Spécialisé dans l’étude des sociétés anciennes à travers l’Afrique méditerranéenne et le Sahara, Giulio Lucarini, Senior Researcher à l’Institut des sciences du patrimoine du Conseil national de la recherche italien a publié sur le site theconversation.com les résultats d’une étude sur les génomes anciens (séquences complètes d’ADN) de neuf individus ayant vécu au Maghreb oriental entre 15 000 et 6 000 ans. L’objectif de l’étude était de retracer les lignées génétiques et d’identifier les liens ancestraux dans cette région.
L’équipe de recherche a travaillé sur avec des génomes anciens extraits de squelettes humains conservés dans les collections de musées ou d’institutions patrimoniales. Ils proviennent de fouilles effectuées sur quatre sites : Afalou Bou Rhummel, Djebba, Doukanet el Khoutifa et SHM-1 (Hergla), tous situés en Tunisie et en Algérie.
Les analyses révèlent qu’il y a environ 7 000 ans, certains individus étudiés avaient des ancêtres agriculteurs européens. Les Européens ont apporté quelques gènes à la région, mais pas plus de 20 % par individu.

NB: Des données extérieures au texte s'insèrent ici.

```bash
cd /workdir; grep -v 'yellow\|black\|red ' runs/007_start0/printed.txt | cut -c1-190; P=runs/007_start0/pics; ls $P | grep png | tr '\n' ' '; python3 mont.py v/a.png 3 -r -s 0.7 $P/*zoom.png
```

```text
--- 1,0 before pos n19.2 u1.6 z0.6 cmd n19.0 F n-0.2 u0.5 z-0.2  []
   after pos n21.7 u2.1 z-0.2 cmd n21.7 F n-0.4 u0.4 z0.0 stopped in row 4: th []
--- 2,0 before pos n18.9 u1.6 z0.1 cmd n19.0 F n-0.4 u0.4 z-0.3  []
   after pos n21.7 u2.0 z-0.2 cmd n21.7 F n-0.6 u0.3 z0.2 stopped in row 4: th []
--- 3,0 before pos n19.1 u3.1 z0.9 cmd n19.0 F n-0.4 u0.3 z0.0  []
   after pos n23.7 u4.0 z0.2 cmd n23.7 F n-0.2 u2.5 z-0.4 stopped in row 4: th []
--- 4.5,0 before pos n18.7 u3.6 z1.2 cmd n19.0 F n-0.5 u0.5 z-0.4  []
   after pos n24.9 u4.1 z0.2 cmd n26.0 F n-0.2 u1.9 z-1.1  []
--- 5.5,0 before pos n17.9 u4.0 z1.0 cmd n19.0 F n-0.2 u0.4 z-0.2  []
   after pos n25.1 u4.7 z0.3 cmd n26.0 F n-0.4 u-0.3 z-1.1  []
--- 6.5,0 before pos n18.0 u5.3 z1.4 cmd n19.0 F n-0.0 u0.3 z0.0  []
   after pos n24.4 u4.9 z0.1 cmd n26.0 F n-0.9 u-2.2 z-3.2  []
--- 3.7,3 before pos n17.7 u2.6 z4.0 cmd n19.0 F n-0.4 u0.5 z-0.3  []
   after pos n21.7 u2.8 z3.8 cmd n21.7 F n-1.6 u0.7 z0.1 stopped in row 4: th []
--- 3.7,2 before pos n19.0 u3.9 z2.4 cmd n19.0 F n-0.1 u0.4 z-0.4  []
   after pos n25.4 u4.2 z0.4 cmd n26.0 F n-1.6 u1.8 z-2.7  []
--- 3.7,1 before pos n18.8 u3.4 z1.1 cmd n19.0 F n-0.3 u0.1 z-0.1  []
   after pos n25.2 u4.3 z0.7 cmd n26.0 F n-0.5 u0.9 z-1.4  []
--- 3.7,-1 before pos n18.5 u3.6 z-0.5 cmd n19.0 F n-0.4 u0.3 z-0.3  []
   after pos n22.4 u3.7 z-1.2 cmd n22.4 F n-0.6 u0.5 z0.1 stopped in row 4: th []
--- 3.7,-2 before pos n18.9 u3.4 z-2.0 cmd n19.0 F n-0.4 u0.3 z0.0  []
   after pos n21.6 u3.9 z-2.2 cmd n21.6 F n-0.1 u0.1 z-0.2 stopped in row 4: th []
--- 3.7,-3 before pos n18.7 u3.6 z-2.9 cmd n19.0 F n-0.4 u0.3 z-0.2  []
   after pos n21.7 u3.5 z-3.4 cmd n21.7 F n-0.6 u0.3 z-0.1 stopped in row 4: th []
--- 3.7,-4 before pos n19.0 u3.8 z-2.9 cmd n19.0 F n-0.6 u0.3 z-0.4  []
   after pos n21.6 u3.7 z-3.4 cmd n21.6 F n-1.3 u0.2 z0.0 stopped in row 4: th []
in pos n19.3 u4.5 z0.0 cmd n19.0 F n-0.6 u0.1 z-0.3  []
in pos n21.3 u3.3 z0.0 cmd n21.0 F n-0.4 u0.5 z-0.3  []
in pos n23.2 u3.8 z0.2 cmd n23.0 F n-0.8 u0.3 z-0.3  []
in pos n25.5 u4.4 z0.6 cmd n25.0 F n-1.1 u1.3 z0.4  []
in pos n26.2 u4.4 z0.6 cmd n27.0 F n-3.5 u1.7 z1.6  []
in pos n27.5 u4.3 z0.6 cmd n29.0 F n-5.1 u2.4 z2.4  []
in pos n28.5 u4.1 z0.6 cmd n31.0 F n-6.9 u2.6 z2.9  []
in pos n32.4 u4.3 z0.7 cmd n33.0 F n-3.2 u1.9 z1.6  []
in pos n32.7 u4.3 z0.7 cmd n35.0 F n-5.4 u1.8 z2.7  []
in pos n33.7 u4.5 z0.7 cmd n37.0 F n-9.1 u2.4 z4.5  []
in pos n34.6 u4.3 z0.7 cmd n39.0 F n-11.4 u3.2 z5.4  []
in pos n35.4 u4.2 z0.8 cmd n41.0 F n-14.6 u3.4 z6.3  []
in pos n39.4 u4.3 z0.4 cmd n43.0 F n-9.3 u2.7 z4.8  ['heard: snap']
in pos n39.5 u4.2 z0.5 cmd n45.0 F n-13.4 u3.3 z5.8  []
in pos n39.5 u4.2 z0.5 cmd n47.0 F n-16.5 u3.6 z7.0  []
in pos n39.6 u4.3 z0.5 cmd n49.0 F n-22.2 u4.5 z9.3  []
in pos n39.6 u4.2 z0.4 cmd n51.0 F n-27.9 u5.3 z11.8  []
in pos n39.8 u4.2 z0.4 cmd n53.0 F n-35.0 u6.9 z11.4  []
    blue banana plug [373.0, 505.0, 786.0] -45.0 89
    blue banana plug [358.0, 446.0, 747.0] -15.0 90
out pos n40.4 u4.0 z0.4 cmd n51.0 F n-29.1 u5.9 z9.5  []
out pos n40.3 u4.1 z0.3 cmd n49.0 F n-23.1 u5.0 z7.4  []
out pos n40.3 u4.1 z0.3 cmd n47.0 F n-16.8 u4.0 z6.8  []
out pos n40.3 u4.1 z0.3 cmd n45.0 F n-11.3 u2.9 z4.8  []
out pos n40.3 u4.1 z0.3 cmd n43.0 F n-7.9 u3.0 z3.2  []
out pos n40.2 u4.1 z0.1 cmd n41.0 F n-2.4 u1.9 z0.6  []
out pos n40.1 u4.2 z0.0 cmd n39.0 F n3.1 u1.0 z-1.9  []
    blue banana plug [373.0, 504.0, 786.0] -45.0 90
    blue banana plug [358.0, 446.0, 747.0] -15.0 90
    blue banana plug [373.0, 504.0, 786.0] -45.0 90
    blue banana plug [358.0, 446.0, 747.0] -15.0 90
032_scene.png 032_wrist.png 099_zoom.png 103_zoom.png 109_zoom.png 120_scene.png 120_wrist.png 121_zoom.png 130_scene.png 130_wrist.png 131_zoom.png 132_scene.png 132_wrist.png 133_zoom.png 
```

Selon l’auteur, il s’agit d’une influence génétique modeste par rapport aux anciennes populations du Maghreb occidental où, sur certains sites, l’ascendance des agriculteurs européens peut atteindre jusqu’à 80 %.
Les résultats suggèrent que l’introduction des économies vivrières dans l’est du Maghreb ne résulte pas d’un remplacement massif de population, comme ce fut le cas en Europe. Au contraire, le changement s’est opéré progressivement, porté par des migrations sporadiques, des brassages culturels et la transmission des savoirs.
Dans son article, Giulio Lucarini a indiqué que l’une des découvertes les plus fascinantes a été la trace génétique de chasseurs-cueilleurs européens trouvée chez un individu de Djebba, en Tunisie, datant d’environ 8 000 ans et cela suggère que les premières populations européennes et nord-africaines ont pu interagir par le biais de routes maritimes traversant le détroit de Sicile.
Et d’ajouter que la découverte en Tunisie d’obsidienne (verre volcanique) provenant de Pantelleria, une petite île située dans le détroit de Sicile, renforce le lien entre les rives septentrionale et méridionale de la Méditerranée.
“Dans l’ensemble, l’étude révèle une région marquée par une grande résilience génétique et culturelle, en parfaite cohérence avec les données archéologiques”, affirme le chercheur italien.
Notons que cette étude est le fruit d’une collaboration entre les institutions suivantes : l’université de Harvard, États-Unis ; l’Institut Max Planck, Allemagne ; le Conseil national de la recherche italien (CNR) ; l’Institut national du patrimoine (INP), Tunisie ; le Centre national de recherche préhistorique, anthropologique et historique (CNRPAH), Algérie ; l’Institut de paléontologie humaine (IPH), France ; l’Université de Vienne, Autriche ; l’Université La Sapienza de Rome, Italie ; et l’ISMEO – Association internationale d’études méditerranéennes et orientales, Italie.